At the 1968 Olympics in Mexico City, two young African Americans from San Jose State University won first and third place in the two-hundred-meter dash, gold medalist Tommie Smith setting a world record in the process. On the podium, receiving their medals alongside Australian silver medalist Peter Norman, they gave the Black Power salute. Bronze medalist John Carlos wore beads that signified the lynchings of his fellow African Americans. They were shoeless to represent black poverty. Norman joined them in wearing Olympic Project for Human Rights badges. Their actions suggested that great bodily gifts could not be separated from bodily suffering, or conscience. It was a beautiful moment, one of the iconic moments of the 1960s. As athletes, they had represented their country magnificently; as human beings they had testified to the complexity of that nation and their place in it.

In response, International Olympics Committee President Avery Brundage banished the two men from the rest of the games and a spokesperson called their act "a deliberate and violent breach of the Olympic spirit." The Olympic spirit by this measure insists that athletes be bodies without minds and hearts. But the insistence that athletes not "politicize" the Olympics is really an assertion that the politics of the Olympics be determined by governments, not movements and individuals, most particularly not participating athletes. When authorities say we should not politicize something, they mean that the politics of the status quo should not be questioned. Fortunately, people nowadays have become more skeptical of masks and more sophisticated at connecting the dots.

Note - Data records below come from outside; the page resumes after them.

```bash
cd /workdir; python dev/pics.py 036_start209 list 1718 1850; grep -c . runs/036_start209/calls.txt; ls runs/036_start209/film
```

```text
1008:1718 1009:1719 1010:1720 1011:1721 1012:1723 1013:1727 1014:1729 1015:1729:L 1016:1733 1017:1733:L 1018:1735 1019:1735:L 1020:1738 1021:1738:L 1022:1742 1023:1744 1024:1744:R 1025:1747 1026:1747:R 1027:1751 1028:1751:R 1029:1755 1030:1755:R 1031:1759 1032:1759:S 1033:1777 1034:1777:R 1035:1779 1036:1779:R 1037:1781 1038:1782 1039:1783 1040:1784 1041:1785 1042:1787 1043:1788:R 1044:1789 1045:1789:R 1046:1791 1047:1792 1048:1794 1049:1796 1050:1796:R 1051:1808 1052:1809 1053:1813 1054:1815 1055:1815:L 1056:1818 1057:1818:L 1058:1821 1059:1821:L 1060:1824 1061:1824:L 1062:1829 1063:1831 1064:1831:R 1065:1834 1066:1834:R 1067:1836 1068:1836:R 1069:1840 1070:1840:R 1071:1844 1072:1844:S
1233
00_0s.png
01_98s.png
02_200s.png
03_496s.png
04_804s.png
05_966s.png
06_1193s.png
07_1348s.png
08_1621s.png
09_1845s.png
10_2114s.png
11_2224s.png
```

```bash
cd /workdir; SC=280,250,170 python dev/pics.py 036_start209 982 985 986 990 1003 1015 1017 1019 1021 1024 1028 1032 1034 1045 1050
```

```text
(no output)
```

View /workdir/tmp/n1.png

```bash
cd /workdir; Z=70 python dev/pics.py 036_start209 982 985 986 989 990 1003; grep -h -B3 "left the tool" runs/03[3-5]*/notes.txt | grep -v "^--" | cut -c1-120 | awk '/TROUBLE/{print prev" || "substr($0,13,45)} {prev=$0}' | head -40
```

The global route of the Olympic torch this spring was interrupted again and again by human rights protests, so that rather than a triumphal tour, the relays seemed to be a flight from principle and responsibility with activists in hot pursuit. The athletes, too, have refused to be silent. Some joined Team Darfur, "an inter-national coalition of athletes committed to raising awareness about and bringing an end to the crisis in Darfur" cofounded in 2006 by speed skater Joey Cheek and water poloist Brad Greiner. This will be the invisible competition at the games: between the official desire to strip athletes of any meaning their country does not superimpose on them and the desire of some athletes to give true meaning to their acts.

Bodies in peak condition performing with everything they've got are an image of freedom, as are pristine landscapes like Yosemite and the Tetons. But the reality of freedom only exists when these phenomena aren't deployed to cover up other bodies that are cringing, starving, bleeding, or dying, other places that are clearcut, strip-mined, and contaminated. Television coverage of the summer Olympics probably won't cut away from those sleek athletes to the charred bodies of massacred villagers and the anguished faces of young gang-rape victims in Darfur, or the bloodied heads of young monks and uncounted corpses and prisoners in Burma and Tibet. But the associations between the two are crucial to our sense of compassion, and of what it means to be a part of a global community.